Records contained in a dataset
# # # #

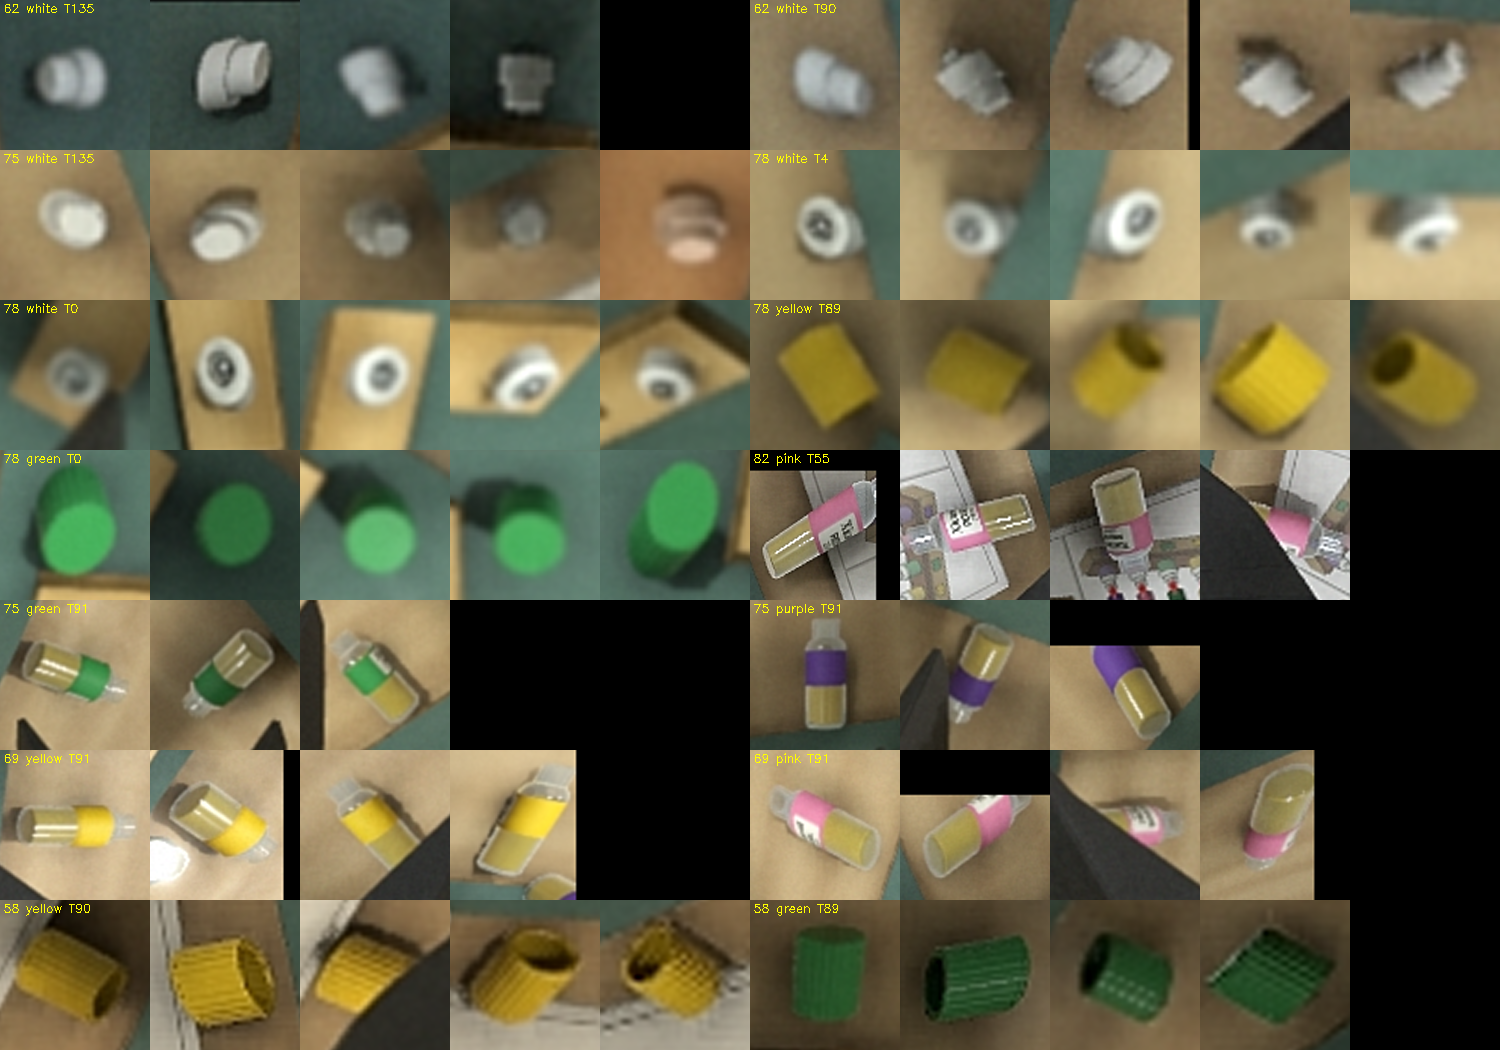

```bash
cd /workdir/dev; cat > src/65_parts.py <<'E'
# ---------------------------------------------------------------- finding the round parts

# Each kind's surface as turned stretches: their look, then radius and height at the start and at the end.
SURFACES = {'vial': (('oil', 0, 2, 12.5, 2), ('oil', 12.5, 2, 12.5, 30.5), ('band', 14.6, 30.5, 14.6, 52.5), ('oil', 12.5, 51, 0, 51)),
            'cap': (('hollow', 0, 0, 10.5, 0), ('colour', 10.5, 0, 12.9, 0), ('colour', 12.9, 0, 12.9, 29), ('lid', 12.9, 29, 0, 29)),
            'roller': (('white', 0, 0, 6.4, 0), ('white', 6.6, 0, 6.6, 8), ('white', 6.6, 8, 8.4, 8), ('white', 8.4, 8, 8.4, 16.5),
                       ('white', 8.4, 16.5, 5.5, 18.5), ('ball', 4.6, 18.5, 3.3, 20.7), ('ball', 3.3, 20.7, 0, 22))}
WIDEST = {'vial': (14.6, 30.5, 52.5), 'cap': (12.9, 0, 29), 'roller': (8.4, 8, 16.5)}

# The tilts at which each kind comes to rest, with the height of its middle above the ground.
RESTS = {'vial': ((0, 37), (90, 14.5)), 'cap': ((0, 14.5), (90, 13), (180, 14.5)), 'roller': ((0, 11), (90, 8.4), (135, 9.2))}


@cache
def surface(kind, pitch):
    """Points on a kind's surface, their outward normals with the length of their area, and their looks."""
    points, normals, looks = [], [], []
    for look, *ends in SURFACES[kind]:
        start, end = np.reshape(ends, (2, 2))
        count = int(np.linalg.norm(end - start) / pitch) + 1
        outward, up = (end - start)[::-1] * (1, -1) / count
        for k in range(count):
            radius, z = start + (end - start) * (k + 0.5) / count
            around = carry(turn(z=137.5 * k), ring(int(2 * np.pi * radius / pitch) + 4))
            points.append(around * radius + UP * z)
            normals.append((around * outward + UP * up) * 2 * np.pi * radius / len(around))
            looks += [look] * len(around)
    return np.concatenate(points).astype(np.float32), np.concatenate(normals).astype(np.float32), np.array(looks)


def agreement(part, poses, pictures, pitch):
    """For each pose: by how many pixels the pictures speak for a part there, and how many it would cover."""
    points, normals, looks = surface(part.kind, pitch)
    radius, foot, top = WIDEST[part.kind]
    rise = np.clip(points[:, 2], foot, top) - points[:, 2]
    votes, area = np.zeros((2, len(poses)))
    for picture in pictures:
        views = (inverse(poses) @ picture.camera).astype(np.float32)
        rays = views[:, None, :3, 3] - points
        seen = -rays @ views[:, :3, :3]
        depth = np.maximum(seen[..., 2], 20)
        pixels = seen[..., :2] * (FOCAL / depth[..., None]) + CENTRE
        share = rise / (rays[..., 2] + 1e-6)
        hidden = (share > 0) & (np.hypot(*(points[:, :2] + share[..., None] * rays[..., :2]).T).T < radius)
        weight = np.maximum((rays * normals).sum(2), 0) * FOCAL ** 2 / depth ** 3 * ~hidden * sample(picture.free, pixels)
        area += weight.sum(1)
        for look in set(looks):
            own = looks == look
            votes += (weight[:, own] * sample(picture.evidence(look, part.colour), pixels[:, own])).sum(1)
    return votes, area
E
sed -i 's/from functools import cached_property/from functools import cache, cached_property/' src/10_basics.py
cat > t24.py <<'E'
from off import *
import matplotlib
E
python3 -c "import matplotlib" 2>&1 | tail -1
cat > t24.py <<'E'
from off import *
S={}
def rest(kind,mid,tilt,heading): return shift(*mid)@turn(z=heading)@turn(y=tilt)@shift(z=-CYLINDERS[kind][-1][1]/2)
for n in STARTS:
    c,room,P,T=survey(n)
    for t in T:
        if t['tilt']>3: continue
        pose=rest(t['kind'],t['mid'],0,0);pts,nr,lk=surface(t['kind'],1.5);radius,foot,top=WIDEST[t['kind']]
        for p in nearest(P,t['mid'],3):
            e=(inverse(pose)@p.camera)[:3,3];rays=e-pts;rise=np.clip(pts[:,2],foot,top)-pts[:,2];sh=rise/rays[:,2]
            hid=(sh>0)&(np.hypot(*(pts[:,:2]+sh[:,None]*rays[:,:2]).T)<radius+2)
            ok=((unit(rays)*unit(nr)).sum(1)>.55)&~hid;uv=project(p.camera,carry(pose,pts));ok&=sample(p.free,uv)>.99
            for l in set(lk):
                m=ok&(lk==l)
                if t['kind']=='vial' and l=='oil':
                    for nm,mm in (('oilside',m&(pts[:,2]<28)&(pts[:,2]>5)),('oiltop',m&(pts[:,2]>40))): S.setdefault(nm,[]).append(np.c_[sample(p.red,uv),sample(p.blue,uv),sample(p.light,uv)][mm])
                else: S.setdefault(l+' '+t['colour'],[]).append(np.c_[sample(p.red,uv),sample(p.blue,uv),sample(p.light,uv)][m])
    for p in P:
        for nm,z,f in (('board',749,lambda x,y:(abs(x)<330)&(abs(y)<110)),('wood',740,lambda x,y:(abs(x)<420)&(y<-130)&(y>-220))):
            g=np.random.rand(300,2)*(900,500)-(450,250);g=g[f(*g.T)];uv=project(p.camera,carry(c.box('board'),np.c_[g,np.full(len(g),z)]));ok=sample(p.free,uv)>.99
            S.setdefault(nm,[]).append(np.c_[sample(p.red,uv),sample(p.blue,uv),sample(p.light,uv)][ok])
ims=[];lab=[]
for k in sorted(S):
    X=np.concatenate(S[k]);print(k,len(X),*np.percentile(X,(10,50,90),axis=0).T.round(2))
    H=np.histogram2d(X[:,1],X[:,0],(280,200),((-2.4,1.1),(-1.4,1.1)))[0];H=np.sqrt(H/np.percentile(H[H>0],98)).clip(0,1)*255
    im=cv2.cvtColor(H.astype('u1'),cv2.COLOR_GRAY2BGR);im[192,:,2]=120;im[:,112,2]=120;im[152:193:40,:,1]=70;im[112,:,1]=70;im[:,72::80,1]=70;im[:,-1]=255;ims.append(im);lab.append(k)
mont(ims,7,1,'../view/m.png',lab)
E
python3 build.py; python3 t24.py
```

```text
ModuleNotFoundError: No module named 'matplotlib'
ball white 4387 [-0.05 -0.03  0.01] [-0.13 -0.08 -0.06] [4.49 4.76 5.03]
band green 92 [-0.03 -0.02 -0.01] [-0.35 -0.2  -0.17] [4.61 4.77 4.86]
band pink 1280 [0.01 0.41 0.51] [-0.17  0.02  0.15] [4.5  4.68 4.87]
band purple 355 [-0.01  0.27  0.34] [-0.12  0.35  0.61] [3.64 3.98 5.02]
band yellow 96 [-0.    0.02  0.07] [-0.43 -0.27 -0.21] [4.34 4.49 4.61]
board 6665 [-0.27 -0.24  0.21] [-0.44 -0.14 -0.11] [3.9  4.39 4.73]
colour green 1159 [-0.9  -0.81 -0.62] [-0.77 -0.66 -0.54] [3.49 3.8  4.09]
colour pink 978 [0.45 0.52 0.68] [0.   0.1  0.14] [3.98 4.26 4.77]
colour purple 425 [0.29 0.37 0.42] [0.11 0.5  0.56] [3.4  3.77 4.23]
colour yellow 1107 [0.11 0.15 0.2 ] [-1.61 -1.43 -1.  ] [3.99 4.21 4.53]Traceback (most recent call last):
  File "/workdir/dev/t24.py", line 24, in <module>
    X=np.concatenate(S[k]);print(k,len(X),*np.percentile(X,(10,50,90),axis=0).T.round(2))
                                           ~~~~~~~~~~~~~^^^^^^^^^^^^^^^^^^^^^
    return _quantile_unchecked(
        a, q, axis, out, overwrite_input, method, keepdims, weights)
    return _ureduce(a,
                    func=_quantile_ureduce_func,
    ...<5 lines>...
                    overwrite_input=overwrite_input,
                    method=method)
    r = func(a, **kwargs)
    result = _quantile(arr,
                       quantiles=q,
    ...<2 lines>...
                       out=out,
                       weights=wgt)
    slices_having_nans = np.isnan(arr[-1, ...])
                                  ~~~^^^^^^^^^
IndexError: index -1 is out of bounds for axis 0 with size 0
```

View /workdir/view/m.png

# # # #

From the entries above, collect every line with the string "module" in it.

ModuleNotFoundError: No module named 'matplotlib'
  File "/workdir/dev/t24.py", line 24, in <module>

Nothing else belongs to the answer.